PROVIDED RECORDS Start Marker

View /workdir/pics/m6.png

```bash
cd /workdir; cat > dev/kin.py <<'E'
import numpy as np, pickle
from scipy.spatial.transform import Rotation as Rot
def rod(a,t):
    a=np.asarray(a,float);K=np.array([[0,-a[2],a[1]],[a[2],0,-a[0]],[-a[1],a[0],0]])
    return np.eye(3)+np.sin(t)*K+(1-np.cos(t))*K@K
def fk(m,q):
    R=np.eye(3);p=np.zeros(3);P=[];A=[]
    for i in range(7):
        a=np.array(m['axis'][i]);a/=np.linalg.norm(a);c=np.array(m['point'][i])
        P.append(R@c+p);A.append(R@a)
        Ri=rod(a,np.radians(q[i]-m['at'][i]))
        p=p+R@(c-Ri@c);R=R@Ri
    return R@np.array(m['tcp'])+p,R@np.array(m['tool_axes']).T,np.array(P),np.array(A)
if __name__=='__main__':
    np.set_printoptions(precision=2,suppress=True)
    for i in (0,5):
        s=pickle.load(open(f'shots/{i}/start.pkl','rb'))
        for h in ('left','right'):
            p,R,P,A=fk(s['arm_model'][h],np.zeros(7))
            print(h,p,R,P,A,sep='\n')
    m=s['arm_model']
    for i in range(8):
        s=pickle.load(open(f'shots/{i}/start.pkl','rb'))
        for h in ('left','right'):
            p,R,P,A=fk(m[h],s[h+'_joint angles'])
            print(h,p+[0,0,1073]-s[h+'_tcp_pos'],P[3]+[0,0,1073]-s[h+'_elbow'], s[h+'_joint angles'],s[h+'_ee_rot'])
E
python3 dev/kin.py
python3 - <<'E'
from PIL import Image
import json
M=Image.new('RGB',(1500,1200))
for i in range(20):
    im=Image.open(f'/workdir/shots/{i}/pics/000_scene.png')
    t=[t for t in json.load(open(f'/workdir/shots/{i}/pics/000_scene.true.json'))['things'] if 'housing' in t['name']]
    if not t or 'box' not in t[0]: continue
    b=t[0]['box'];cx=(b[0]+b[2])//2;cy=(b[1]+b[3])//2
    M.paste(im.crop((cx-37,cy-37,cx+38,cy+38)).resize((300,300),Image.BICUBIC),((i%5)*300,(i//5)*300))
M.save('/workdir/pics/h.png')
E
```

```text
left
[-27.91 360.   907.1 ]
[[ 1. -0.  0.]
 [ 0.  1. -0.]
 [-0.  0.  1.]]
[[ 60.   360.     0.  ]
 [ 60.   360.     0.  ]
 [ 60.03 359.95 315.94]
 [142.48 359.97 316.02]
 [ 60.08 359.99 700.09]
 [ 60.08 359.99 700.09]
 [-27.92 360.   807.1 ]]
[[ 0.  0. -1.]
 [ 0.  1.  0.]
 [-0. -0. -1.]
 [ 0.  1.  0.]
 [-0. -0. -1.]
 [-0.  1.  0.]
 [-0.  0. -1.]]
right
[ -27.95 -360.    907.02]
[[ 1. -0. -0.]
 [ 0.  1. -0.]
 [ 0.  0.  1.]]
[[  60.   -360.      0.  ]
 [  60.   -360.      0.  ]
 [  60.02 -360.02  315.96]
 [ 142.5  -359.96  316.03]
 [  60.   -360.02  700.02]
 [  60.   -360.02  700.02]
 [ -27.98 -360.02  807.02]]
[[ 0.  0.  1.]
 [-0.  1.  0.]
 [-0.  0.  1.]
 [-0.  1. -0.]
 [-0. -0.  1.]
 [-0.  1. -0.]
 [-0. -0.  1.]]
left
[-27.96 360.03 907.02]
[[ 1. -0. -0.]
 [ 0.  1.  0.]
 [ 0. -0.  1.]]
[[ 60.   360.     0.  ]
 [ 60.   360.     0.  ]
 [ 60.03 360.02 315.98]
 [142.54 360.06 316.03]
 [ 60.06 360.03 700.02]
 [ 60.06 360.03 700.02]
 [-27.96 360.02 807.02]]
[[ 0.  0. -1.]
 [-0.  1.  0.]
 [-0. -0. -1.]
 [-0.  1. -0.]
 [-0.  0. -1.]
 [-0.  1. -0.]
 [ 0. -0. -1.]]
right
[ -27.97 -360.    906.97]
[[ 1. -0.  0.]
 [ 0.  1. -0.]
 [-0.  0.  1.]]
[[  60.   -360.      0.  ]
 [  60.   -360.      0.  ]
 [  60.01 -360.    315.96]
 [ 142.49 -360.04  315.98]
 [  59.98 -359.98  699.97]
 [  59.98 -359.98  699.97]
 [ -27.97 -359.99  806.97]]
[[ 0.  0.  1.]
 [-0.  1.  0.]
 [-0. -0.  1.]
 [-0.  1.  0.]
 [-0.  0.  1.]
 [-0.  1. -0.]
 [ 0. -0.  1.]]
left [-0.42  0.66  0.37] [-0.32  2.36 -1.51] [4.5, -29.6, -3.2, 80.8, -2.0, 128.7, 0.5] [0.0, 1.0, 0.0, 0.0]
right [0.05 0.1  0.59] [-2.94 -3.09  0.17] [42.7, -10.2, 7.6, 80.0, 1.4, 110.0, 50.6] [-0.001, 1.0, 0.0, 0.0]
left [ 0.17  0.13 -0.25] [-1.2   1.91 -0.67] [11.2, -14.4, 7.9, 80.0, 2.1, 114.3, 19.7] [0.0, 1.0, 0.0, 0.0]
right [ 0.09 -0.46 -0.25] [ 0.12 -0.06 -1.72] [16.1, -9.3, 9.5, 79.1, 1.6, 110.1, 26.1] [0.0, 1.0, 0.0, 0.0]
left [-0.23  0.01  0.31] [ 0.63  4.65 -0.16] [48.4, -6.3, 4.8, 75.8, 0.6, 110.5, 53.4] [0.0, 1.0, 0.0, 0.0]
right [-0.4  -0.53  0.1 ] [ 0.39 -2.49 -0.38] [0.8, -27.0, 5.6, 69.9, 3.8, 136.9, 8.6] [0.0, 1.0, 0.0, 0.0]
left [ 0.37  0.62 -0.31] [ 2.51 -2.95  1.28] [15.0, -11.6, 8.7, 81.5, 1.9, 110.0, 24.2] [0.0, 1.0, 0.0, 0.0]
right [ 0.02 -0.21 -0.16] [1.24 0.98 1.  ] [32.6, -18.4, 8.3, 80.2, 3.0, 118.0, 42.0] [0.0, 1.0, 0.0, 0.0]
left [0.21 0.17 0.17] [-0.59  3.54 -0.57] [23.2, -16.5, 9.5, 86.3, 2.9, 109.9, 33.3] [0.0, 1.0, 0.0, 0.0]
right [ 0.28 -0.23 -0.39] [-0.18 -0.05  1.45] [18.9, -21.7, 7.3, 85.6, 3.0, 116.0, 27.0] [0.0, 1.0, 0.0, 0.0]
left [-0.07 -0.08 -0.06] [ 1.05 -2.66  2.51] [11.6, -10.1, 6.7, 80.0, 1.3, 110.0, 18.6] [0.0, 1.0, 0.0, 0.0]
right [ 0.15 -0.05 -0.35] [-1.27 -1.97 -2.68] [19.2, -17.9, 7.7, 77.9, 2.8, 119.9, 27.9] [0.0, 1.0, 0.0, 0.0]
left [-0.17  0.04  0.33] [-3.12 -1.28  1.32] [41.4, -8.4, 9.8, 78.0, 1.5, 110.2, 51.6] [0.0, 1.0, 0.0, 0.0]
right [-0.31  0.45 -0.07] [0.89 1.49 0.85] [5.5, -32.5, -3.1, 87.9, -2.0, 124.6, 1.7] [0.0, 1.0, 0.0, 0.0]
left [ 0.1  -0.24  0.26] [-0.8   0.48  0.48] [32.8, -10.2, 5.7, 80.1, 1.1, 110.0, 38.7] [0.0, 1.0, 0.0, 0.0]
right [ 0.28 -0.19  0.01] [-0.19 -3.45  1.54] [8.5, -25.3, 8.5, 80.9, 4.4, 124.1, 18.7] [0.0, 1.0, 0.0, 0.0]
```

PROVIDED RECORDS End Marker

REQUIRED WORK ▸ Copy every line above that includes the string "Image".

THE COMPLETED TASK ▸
from PIL import Image
M=Image.new('RGB',(1500,1200))
    im=Image.open(f'/workdir/shots/{i}/pics/000_scene.png')
    M.paste(im.crop((cx-37,cy-37,cx+38,cy+38)).resize((300,300),Image.BICUBIC),((i%5)*300,(i//5)*300))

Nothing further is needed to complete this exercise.